При упоминании о Харькове сразу же куда-то улетучились давно уже ставшие привычкой осторожность и подозрительность:
— Так маты гнуть не всякий бабай умеет. Ану залазь, с Харькова!
На машине, кроме Богдана и Мамедова, все равно никого не было. Пехоту забросили в Хару на вертолетах еще ночью. Идея сама по себе была неплохая. Предполагалось силами двух батальонов занять главенствующие высоты и, при поддержке вертолетов, не выпускать духов из ущелья в горы. Следом должны были подтянуться броня и третий батальон. На них возлагалась задача расстрелять ущелье из всех стволов и «вычистить» его основательно. Третья рота должна была до подхода батальона из Асадабада заткнуть выход из ущелья, как пробкой. До места было не так уж и далеко. "Если без приключений, колонна за полдня дойдет. Но это вряд ли. По пути, наверняка, пару кишлаков прочешем, — подумал сержант, — А пока ребятам в Харе не сладко".
Во избежание неприятных неожиданностей Богдан отобрал у афганца оружие, обыскал его на предмет наличия взрывчатых сюрпризов и усадил перед стволом пулемета на ребристый щит, закрывающий двигатель. Место не самое удобное, но оттуда, при всем желании, забросить гранату в люк в полприема не получится.
«Земеля» оказался интересным попутчиком.
Когда-то в составе целой группы паренек учился в школе милиции в Харькове. Таким макаром СССР помогал "младшему брату" в утверждении завоеваний апрельской революции. С собой «зема» предусмотрительно захватил целую пачку фотографий, где были запечатлены особо исторические моменты его обучения в Союзе: со товарищи на полигоне, на плаце, в классе, увешанном плакатами, у доски с указкой и прочее.

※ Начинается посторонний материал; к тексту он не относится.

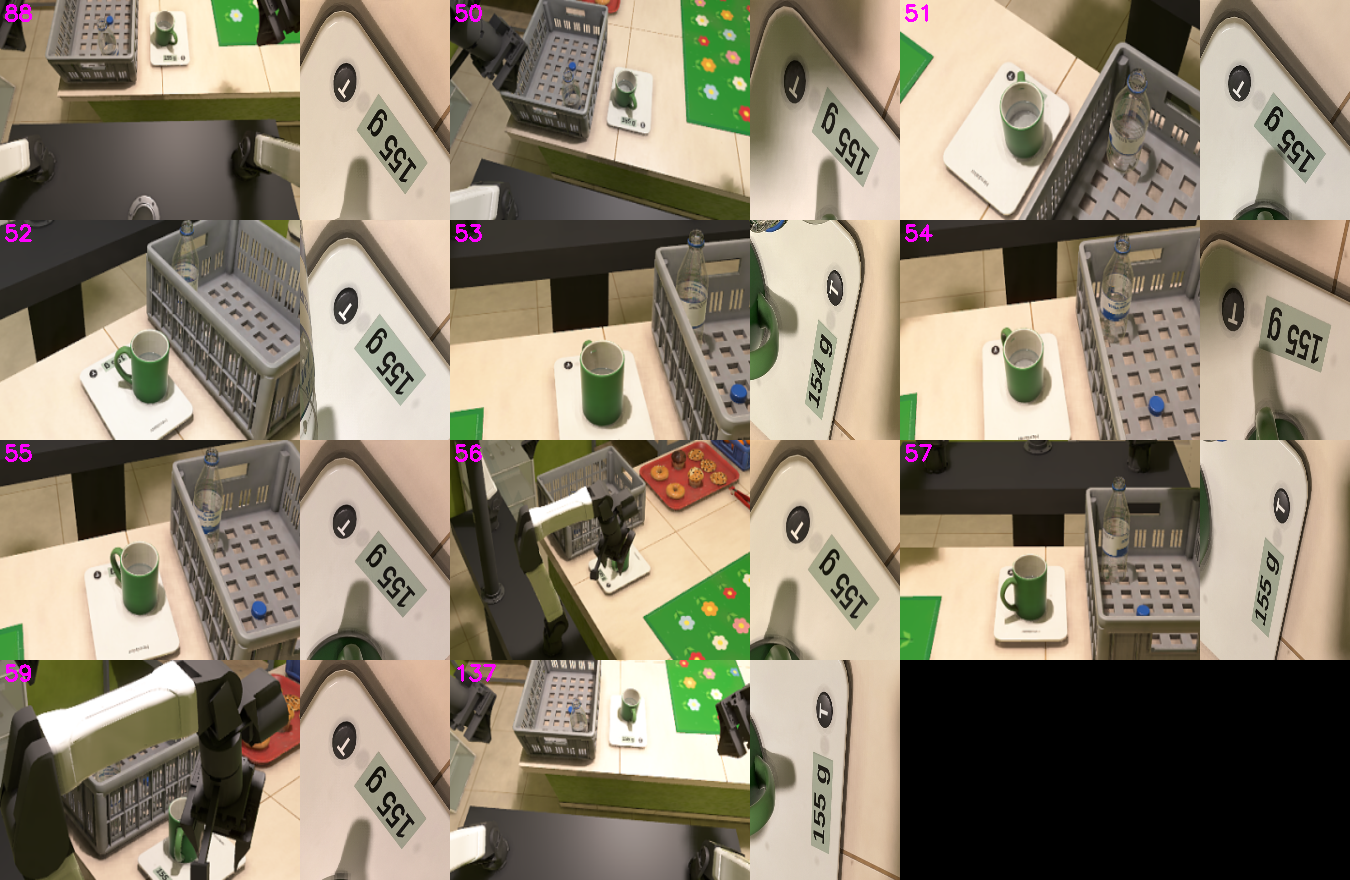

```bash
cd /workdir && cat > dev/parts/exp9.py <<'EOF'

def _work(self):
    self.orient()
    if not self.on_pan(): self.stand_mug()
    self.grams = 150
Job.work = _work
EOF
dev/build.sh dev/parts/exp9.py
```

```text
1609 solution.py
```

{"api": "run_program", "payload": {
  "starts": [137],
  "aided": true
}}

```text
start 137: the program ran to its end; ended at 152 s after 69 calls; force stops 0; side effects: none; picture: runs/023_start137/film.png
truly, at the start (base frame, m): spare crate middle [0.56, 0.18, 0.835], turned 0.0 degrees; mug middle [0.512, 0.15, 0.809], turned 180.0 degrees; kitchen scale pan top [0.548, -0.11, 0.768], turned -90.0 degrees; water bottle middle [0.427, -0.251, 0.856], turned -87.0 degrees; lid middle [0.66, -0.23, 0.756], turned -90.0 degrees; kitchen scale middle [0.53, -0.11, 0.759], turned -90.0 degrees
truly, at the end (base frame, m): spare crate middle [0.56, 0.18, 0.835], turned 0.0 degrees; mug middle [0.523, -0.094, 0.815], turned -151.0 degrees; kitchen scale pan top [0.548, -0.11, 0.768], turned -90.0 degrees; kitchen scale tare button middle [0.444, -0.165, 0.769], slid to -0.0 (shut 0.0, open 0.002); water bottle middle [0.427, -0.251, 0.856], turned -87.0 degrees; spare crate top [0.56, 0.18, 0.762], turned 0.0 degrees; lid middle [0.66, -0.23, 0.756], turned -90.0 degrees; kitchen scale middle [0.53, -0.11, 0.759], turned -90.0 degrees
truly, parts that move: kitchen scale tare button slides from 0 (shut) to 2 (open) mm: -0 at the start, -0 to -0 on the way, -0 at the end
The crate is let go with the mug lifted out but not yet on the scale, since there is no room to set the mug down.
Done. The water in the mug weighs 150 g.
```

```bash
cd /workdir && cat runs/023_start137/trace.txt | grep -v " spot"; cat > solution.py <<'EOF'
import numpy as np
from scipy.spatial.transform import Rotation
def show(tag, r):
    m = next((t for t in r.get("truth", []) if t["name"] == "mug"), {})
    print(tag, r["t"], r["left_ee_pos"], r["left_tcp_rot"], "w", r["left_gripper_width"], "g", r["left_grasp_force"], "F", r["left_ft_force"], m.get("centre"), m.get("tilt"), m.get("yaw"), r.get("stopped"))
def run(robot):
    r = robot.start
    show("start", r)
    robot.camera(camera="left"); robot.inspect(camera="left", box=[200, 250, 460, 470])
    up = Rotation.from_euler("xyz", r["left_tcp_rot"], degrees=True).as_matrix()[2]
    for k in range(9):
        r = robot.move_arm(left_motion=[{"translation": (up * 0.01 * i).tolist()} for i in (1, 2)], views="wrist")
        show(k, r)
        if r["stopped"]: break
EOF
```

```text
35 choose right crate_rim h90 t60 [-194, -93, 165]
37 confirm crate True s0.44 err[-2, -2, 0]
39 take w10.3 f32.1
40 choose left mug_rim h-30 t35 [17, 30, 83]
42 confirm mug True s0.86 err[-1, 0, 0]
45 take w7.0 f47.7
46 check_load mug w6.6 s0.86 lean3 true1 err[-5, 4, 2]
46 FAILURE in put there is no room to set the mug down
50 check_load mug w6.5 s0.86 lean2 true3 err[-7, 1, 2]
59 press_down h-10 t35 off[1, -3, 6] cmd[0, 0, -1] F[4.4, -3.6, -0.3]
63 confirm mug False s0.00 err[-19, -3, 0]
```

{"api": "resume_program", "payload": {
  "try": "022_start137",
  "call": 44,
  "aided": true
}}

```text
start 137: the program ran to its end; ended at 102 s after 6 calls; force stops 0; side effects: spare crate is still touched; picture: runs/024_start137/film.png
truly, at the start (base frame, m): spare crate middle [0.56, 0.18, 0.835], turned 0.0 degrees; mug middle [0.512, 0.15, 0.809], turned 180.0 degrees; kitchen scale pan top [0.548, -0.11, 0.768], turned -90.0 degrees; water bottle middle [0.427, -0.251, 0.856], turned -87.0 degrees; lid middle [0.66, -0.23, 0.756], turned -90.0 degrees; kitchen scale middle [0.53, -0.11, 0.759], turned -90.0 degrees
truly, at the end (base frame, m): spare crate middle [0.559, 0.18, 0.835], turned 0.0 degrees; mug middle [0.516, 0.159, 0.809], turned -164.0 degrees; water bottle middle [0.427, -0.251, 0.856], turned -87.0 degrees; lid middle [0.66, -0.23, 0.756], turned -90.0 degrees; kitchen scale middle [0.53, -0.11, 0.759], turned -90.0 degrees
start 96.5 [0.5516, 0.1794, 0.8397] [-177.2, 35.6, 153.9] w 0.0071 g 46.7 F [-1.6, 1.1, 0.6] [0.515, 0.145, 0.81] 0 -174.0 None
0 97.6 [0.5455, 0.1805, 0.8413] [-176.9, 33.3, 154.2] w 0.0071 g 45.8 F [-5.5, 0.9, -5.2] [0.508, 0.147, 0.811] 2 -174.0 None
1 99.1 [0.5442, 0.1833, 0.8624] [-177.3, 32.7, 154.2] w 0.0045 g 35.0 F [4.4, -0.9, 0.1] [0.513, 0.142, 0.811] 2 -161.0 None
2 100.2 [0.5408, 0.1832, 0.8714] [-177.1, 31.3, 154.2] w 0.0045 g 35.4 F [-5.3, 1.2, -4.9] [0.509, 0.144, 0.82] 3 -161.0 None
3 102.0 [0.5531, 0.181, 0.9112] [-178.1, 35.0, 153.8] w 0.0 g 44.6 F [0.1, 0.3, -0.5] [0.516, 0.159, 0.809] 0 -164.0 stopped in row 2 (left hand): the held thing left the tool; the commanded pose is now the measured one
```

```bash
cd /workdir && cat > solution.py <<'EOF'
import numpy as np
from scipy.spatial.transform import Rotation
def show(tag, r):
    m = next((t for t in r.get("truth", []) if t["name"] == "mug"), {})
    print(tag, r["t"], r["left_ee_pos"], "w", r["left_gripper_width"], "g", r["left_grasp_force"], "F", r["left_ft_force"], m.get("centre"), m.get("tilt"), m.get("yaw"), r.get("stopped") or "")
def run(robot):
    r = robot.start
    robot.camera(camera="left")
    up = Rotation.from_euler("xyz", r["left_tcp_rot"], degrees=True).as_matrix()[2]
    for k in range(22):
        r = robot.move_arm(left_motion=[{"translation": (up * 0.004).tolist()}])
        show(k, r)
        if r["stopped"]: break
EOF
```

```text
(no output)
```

Но особенно Богдана задели снимки на фоне Сумской, где в свое время он с друзьями «отфестивалил» все забегаловки. Не пропустили ни одной. С фотографии, как из другого мира, на него смотрела группа азиатов в различных комбинациях, в мешковатой парадной форме афганского царандоя* *(милиция): на фоне девятиэтажных домов, многолюдных улиц, запруженных «Жигулями», трамваями и прочей техникой из «цивилизации». А снимок с допотопным троллейбусом просто поверг сержанта в состояние восторга.
— А это кто? Чё-то рожа больно знакомая? О, так вы ж как две капли…
— У меня с войной свои счеты…
— Оттого и едешь с нами?
Афганец только отвел глаза в сторону.
— Так это же не Харьков. Это ж площадь Зыгина в Полтаве. Я же там учился. И призвался оттуда. Ты что, и в Полтаве был? — едва не плача от счастья, спросил Богдан. — Бакшиш* *(на фарси: подари, или подарок. На обращение "бакшиш!" афганцы в силу обычаев не отказывают. Только в случае, если предмет уже является подарком.) фотку с Полтавой!